Did people use uranium before nukes?

mrtn said:
Well, the glass I saw on television a couple of years back (a program about the Curies, IIRC) was made with uranium salts about 100 years ago, and had to be locked up with other radioactive waste. :nuke:
Two possible explanations come to mind; the old glass used much higher concentrations of the stuff, and paranoid Swedish safety limits.
 
The Last Conformist said:
Two possible explanations come to mind; the old glass used much higher concentrations of the stuff, and paranoid Swedish safety limits.

Actually Swedes are not that paranoid, we used the loophole Swedes put in EU regulations to be able to go on with our glass. (AFAIK Swedes put semi-precious stones into a radiation to improve their lustre).

But nowadays even you can buy your own uranium... glass.
 
The Last Conformist said:
Two possible explanations come to mind; the old glass used much higher concentrations of the stuff, and paranoid Swedish safety limits.
They weren't Swedish. :)
 
it was used to collour glass, and things of that such. allso ther whear thing called uranium baths. a bath with lil bits of urnium in it :P was saposed to be health..
 
Vietcong said:
a bath with lil bits of urnium in it :P was saposed to be health..
Yeah, there also used to be electricity baths for livening you up or something :eek:! I think (I may well be wrong on this) Maggie used to have them ... :dubious: :crazyeye:
 
aahz_capone said:
I seem to remember a James Bond movie where Bond tested a Giger counter on his (uranium glowing) watch. It's amazing they actually thought that wearing something radioactive was OK. I mean... Duh!
They used to think putting asbestos into everything was okay too.
 
Henri Bequerel discoved X-rays (the first known form of 'emanation' or radiation) when he left a photographic sheet under some uranium salts and found it had been exposed overnight despite being in a closed envelope.
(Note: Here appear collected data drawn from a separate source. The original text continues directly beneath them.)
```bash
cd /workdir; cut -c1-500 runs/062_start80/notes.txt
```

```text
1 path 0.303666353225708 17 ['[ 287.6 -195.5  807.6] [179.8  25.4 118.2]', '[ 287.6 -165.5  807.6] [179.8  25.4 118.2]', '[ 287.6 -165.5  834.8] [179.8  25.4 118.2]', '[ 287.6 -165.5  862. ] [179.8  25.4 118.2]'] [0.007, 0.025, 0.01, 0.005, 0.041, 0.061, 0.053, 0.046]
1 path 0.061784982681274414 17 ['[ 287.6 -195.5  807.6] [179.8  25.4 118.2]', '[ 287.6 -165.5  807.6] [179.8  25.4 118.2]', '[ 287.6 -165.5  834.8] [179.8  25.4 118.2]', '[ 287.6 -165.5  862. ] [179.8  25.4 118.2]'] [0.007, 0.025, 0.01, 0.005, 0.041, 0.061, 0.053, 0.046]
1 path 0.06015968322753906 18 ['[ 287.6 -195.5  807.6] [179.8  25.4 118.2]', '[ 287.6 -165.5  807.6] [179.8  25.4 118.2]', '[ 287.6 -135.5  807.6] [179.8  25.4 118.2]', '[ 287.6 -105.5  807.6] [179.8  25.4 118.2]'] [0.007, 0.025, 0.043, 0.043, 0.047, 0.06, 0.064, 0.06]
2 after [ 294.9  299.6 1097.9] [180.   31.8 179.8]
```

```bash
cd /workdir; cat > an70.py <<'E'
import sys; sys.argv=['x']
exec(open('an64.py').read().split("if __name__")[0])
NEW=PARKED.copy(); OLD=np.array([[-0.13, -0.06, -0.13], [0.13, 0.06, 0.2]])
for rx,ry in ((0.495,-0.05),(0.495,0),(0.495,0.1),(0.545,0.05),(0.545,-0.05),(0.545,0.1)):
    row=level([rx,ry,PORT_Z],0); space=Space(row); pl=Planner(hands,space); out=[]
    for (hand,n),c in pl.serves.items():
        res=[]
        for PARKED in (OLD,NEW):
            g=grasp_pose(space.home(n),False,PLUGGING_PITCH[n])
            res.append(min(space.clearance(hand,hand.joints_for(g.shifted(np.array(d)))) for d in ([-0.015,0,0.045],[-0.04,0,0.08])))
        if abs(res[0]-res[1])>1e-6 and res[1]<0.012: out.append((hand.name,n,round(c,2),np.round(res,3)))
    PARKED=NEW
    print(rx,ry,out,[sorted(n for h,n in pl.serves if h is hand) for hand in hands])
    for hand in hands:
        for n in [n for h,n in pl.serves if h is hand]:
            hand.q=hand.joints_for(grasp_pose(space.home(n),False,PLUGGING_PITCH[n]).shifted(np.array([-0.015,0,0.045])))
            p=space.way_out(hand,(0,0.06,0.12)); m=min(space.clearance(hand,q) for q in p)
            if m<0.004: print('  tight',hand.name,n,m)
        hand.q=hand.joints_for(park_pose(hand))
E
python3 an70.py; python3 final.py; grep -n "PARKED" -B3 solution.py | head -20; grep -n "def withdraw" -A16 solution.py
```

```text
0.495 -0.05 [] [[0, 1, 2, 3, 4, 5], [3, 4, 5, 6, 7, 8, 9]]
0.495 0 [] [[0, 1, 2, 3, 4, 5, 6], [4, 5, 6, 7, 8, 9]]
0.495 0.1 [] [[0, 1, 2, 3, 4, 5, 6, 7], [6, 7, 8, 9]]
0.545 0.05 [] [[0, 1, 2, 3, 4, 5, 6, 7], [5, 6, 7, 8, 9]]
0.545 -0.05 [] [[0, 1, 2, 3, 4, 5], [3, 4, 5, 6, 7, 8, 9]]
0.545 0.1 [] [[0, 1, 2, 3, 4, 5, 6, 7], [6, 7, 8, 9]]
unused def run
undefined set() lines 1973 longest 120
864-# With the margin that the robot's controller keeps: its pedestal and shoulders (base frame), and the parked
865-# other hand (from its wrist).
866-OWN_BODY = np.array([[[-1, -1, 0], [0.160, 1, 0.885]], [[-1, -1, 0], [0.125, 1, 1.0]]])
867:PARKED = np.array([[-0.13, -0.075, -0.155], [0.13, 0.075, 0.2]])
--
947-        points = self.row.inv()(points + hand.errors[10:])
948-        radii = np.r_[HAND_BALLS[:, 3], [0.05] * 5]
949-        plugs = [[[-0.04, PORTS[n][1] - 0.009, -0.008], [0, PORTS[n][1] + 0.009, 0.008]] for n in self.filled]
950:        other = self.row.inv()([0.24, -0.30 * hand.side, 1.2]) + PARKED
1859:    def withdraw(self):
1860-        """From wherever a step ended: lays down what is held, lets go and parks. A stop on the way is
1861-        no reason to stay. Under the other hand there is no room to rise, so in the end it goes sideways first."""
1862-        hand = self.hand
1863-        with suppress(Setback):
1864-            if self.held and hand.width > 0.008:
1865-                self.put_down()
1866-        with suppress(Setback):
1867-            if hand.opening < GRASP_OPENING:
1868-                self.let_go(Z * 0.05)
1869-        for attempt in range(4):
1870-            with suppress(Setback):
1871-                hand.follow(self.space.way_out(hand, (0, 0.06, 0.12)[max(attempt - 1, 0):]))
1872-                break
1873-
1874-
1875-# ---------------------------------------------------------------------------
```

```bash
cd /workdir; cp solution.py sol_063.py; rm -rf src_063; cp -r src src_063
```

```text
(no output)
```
Back when radiation was discovered they thought it was good for you - people had x-rays as a form of therapy!

The radioactive paint contained radium. It was widely used to paint glow-in-the-dark clock faces and instrument dials up until the 50's.

Depleted uranium shells are used as armour piercing (anti-tank) weapons. Depleted means that a specific isotope (U-235, highly radioactive and used for weapons etc) is removed from it beforehand. The density of the element makes it ideal for punching through armour.

Use of uranium and plutonium in weapons predates their use in reactors, for energy production.
 
I don't know if uranium was actually ever used for watch faces and etc, but I believe most modern ones should be using tritium.
 
Speedo said:
I don't know if uranium was actually ever used for watch faces and etc, but I believe most modern ones should be using tritium.
Most modern watches use tritium?
 
Tritium has too shor a half-life, and is too ... "lively" ... for watches.

I thought it was used on watch hands, gunsights and etc? Minute quantities, of course.

But isn't tritium Heavy water?
I.e the H molecules ahve 3 neutrons?

Deuterium is H-2, tritium is H-3. (H-2)2O is "heavy water."
 
I also remember reading about an abandoned mine somewhere in the northern Great Plains or Rockies that was highly radioactive. (I suppose from uranium; can't remember.) People used to (some still do) travel to the mine to treat rheumatoid arthritis.
 
Technically, tritium is a radioactive isotope of hydrogen -- it's two neutrons, an electron and a proton. You can't really call it a gas, any more than you could call a single atom of gold a solid. I think you could call hydrogen gas that contained only or mostly H-3 atoms 'tritium', if you were speaking loosely.

Heavy water is something totally different, and I'm not sure how you're confusing it with tritium. It's simply water (H2O) with its single-proton hydrogen atoms (H-1) replaced by proton+neutron deuterium (H-2). Deuterium is not radioactive, therefore neither is heavy water. The association of heavy water with radioactivity is due to its use in some nuclear reactors, but it doesn't generate the radioactivity itself, it just doesn't absorb some radioactive particles the way that normal water does.
 
Renata said:
Heavy water is something totally different, and I'm not sure how you're confusing it with tritium. It's simply water (H2O) with its single-proton hydrogen atoms (H-1) replaced by proton+neutron deuterium (H-2). Deuterium is not radioactive, therefore neither is heavy water. The association of heavy water with radioactivity is due to its use in some nuclear reactors, but it doesn't generate the radioactivity itself, it just doesn't absorb some radioactive particles the way that normal water does.

I'm confusing it because I'm confusing the number of neutrons in each substance.

But thanks for the explaination :)
 
brennan said:
Henri Bequerel discoved X-rays (the first known form of 'emanation' or radiation) when he left a photographic sheet under some uranium salts and found it had been exposed overnight despite being in a closed envelope.
Nope, that was the German Konrad Röntgen.
Which is why Germans, Scandinavians etc. call "X-rays", "Röntgen-rays".